I have also been to the local waterfall which you can slide down the rocks into the pool at the bottom. It’s only small but jumping off the rocks into the water is still pretty cool. I went across to Nagani Island last weekend and stayed at the resort there (that and a village are the only thing on a small island). Jay grew up there as his Dad is a carpenter and used to work there so we got a bloody good deal on accommodation. Of the 18 bure’s that are there, there were only a total of 9 guests in the entire resort, including us. Tourism is very low in Fiji at the moment but seriously people, there is nothing here to worry about. The international media has seemed to instil fear into people which has prevented them from travelling to Fiji and tourism appears to be really suffering.
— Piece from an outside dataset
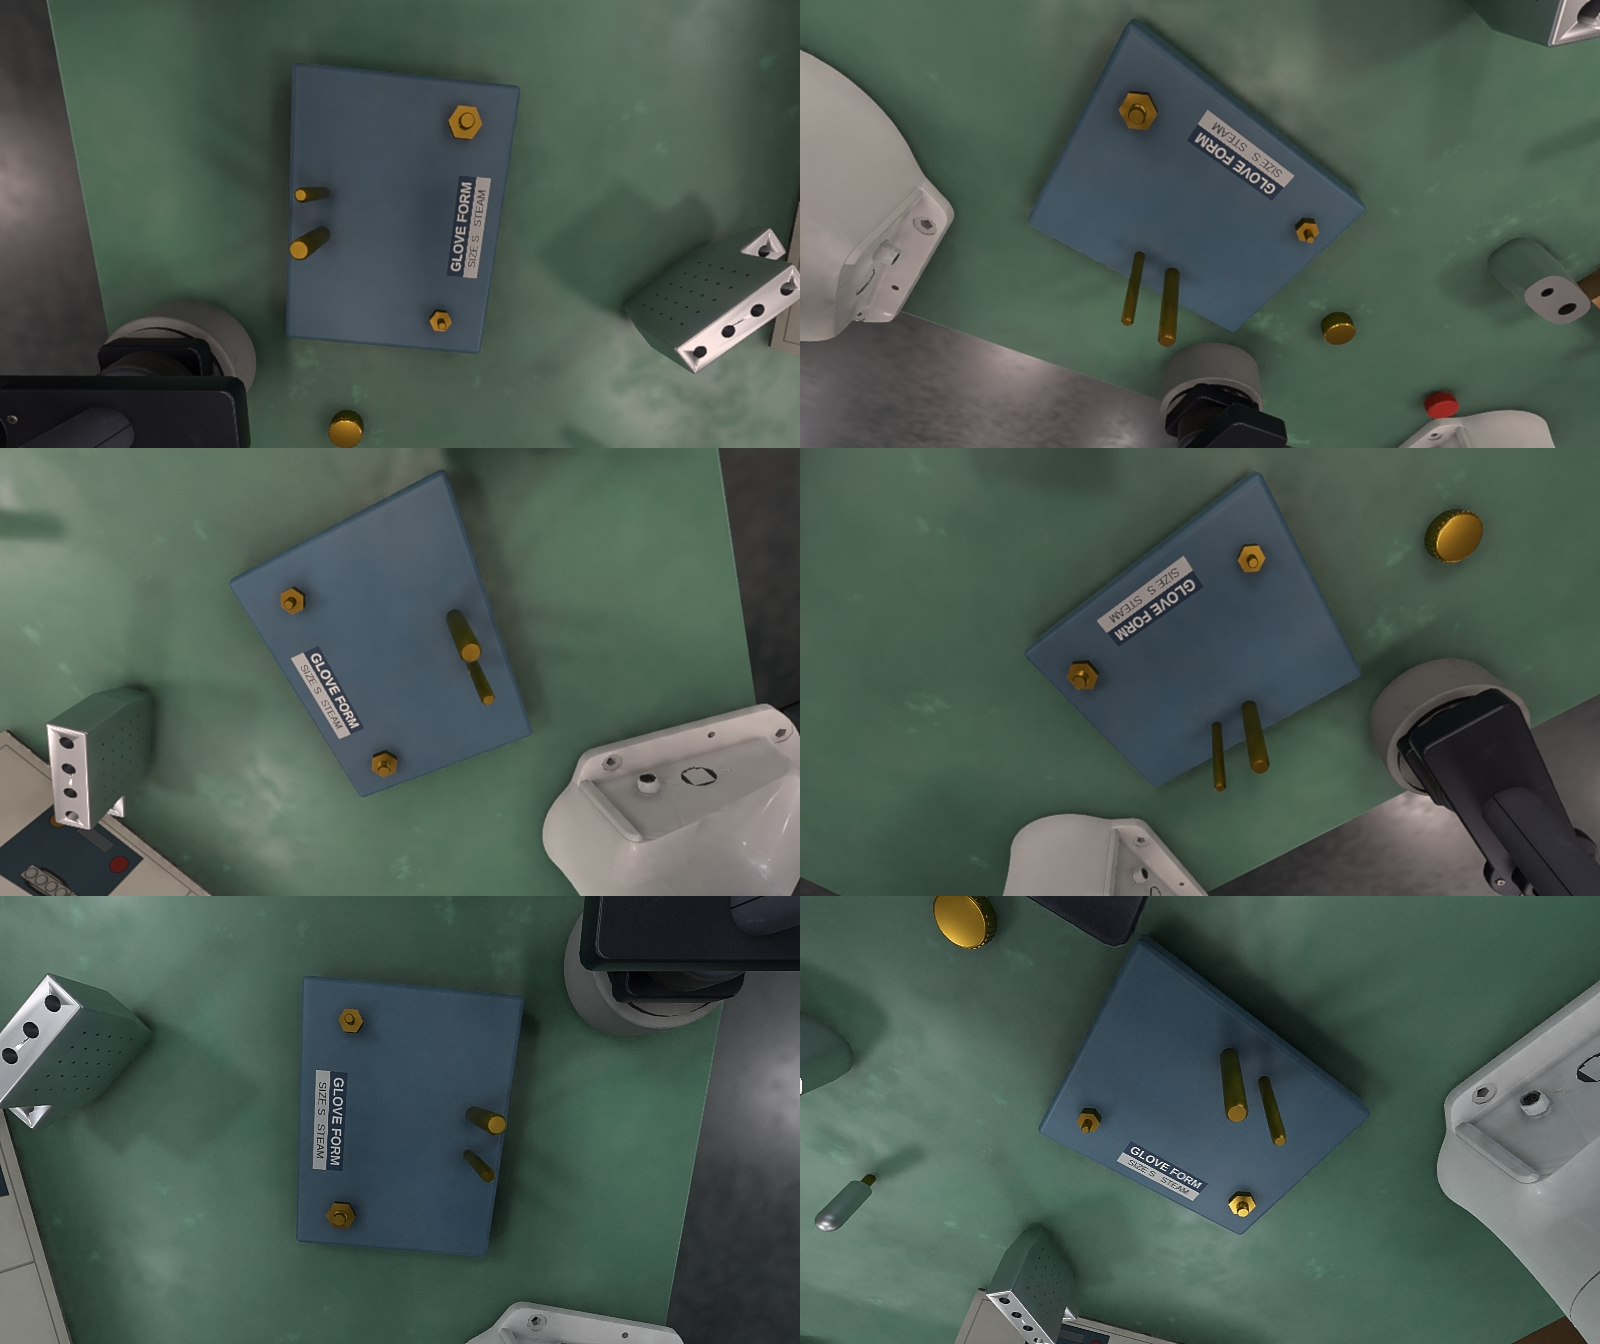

So if you were thinking of coming to Fiji but were worried about the political situation, don’t be! It’s totally fine, and Fijian people are amazingly friendly. The dollar has dropped here as well, giving you even more of an incentive to travel! My scholarship money is certainly going a lot further! Last weekend I also went across to Lavuka on the island of Ovalau (former capital of Fiji) so that was cool to see where Fiji originated officially. It’s awesome to be able to just get on a boat and travel between islands. Jay has an unbelievable amount of contacts all over the place so being with him is making my experience here just that much sweeter. He is a former Divemaster so is going to take me to a place called E6, which is apparently one of the top 10 dive sites in the world, and it’s only an hour from Takalana. I’m hanging out for a dive, and he knows spots where you see sperm whales, short-finned pilot whales and other forms of whale and dolphin, so just the thought of seeing a species of cetacean (whale, dolphin or porpoise) that I haven’t seen before is bloody exciting. That’s the whale nerd in me coming out. I cannot wait to see short-finned pilot whales so I really hope I do while I’m here. Fingers crossed!

So all in all things are going great. I’ve been in Suva almost three day s now and actually can’t wait to get back to Takalana and the dolphins. Suva is ok, but is pretty dirty and I guess I’m spoilt in the tropical paradise of Takalana. The villagers actually know me up there. I went for a run the other day on the dirt road, past the village, and there were two teenage girls sitting on a bridge. “Bula” I said to them as I ran past, they replied “Bula Tim”. I was thinking, how the hell do they know my name?! So I asked Jay and he said that pretty much most people in the village know who I am. I’m the white man staying at Takalana that is studying the dolphins. Some call me ‘dolphin man’. Hey, I can sure deal with that! ;-) It’s soo bloody exciting that in a couple of months I’m going to become an expert (a world expert if you will) on this population of dolphins here in Fiji as no one knows anything about them. The idea of that just pumps me up every day to get out there on the water and collect data.

So I’ll be up at Takalana for another couple of weeks and then we’ll re-assess where I’m at in terms of how much data I’ve collected and that will determine when I will head across to Koro Island to look at spinners over there. It’s looking like around June 20-25 I’ll head across to Koro. Spend a few weeks there (sightings dependent) then head back to Takalana/Moon Reef for a couple more weeks before flying out of Fiji on August 17. If all goes to plan I hope to spend a few days travelling before I fly out. It will be my BDay the weekend before I leave so thought I might treat myself.

Well, this has been an epic email and I need to get back to analysing images of fins, so I will say “modde” (spelling I’m not sure of, but it means bye in Fijian) and hope all is well in your part of the world. Things are going great guns with me in this beautiful part of the world!